HEDEGAARD’s (@hedegaarddk) KIN arrives as part of a larger creative campaign built around Western China’s Melody, a documentary project tracing his work across 10 provinces in Western China. The rollout begins May 8 with “Say My Name,” a new single with Arash, followed by two additional release waves on June 5 and June 19. The full project brings together field recordings, traditional Chinese instrumentation, regional influence, and collaborators including Karen Harding, MOGUAI, Waka Flocka Flame, and others.

The idea behind KIN is tied to process as much as output.

HEDEGAARD traveled through China to meet local musicians, record source material, and build songs around specific places, with each documentary episode connected to a corresponding track. For an artist already known for his Car Music sound and prior success in China through records like “NYC BABY” and “BEIJING BABY,” this album places that relationship into a wider creative format.
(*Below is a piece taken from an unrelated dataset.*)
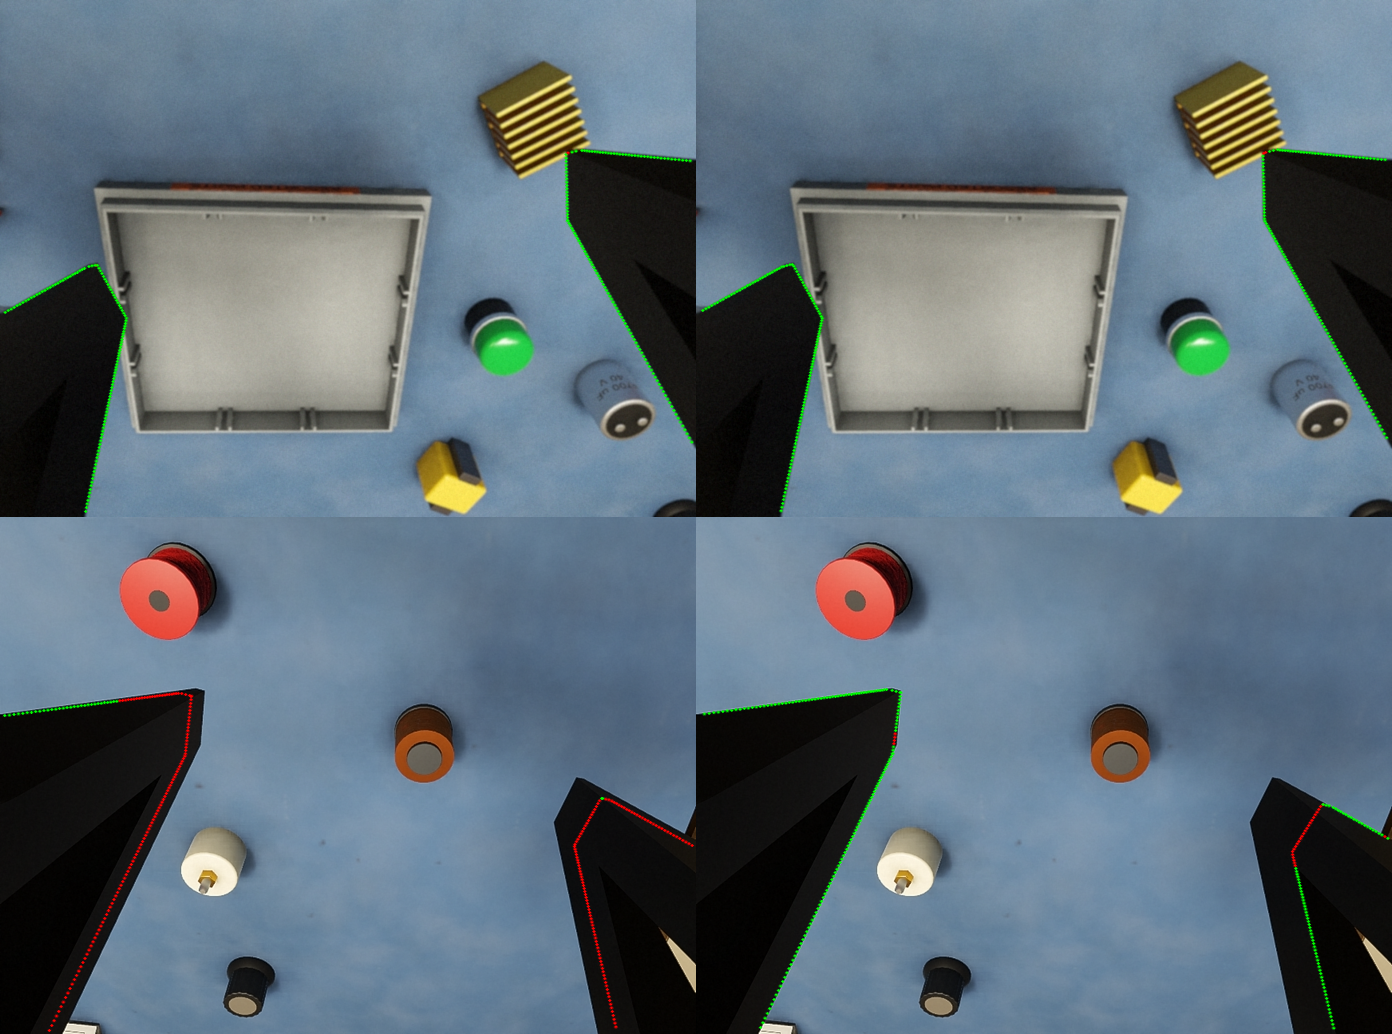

In the conversation below, HEDEGAARD talks about streaming, taste, platforms, and the pressure artists face when online trends move faster than the music itself. His answers keep circling back to identity, originality, and the need to create from personal taste instead of designing records around viral potential.

That mindset lines up with KIN, a project built around travel, cultural exchange, and a slower creative process than most digital release cycles allow.

Interview With HEDEGAARD

Has streaming expanded your taste in unexpected ways, or clarified what you were already drawn to?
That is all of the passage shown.